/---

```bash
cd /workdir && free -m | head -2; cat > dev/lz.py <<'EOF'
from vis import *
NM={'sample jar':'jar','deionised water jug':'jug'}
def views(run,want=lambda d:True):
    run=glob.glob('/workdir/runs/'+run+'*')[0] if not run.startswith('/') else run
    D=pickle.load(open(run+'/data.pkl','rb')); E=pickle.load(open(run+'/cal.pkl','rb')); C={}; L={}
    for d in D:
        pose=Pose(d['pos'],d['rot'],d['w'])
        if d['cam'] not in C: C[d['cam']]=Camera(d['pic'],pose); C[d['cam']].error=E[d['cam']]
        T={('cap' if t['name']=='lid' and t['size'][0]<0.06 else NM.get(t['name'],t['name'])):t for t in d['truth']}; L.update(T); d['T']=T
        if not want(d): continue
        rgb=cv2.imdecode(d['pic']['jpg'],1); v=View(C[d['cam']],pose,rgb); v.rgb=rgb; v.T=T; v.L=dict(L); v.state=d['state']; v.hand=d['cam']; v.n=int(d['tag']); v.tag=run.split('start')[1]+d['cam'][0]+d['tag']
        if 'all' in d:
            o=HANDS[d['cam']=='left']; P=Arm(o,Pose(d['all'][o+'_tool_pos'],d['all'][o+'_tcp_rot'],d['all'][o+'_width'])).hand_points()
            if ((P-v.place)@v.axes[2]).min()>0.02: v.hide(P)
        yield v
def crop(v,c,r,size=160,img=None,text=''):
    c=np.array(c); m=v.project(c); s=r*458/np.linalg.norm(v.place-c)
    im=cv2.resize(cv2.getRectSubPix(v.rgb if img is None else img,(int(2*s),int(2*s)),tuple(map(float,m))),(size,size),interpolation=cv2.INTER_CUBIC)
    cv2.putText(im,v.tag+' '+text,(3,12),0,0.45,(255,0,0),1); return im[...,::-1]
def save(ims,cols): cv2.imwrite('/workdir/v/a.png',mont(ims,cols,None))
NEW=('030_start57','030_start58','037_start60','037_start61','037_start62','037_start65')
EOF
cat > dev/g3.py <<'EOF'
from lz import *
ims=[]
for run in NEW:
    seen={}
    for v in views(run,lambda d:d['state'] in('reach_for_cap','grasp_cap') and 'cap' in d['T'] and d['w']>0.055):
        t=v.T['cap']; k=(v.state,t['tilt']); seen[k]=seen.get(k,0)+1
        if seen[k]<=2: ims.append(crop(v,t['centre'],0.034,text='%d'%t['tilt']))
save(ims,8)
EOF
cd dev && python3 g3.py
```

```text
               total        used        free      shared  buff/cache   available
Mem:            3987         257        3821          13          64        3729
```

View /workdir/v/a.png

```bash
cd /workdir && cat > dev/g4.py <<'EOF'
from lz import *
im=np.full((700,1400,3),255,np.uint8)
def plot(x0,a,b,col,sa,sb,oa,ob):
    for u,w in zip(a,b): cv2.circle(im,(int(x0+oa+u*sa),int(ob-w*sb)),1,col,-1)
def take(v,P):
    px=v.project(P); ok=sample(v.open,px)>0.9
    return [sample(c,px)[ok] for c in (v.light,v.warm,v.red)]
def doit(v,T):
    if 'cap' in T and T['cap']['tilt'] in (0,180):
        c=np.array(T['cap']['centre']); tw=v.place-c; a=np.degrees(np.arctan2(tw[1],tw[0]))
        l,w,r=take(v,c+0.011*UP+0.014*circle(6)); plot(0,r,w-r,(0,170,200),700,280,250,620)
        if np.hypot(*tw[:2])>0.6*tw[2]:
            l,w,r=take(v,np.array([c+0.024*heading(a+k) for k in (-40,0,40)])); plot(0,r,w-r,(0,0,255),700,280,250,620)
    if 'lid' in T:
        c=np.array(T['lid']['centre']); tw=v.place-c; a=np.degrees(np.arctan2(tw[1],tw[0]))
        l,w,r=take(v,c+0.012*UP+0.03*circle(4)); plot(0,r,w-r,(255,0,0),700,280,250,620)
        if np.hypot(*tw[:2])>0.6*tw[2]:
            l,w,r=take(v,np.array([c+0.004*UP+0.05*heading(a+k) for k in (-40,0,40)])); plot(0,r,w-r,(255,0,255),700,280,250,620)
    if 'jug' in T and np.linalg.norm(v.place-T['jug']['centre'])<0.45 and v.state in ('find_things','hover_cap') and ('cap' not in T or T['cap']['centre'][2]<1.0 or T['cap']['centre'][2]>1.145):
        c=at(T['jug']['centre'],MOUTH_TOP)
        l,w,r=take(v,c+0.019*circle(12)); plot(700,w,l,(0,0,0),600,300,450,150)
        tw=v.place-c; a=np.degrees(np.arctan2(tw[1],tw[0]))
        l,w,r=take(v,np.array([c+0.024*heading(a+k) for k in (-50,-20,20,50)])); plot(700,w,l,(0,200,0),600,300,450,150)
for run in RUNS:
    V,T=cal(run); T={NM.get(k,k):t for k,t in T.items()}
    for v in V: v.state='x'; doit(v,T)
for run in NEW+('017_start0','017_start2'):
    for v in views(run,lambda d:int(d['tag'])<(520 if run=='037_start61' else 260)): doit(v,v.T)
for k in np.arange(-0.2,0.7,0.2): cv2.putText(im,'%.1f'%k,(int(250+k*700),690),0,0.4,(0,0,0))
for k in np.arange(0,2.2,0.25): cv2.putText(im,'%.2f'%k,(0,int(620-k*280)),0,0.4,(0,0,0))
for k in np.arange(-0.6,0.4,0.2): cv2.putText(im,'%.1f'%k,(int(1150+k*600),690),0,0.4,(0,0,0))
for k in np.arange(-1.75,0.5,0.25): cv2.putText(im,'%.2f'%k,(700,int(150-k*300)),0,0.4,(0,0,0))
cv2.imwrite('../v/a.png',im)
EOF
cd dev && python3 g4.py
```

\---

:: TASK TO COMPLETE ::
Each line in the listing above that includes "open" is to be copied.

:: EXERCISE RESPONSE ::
    D=pickle.load(open(run+'/data.pkl','rb')); E=pickle.load(open(run+'/cal.pkl','rb')); C={}; L={}
    px=v.project(P); ok=sample(v.open,px)>0.9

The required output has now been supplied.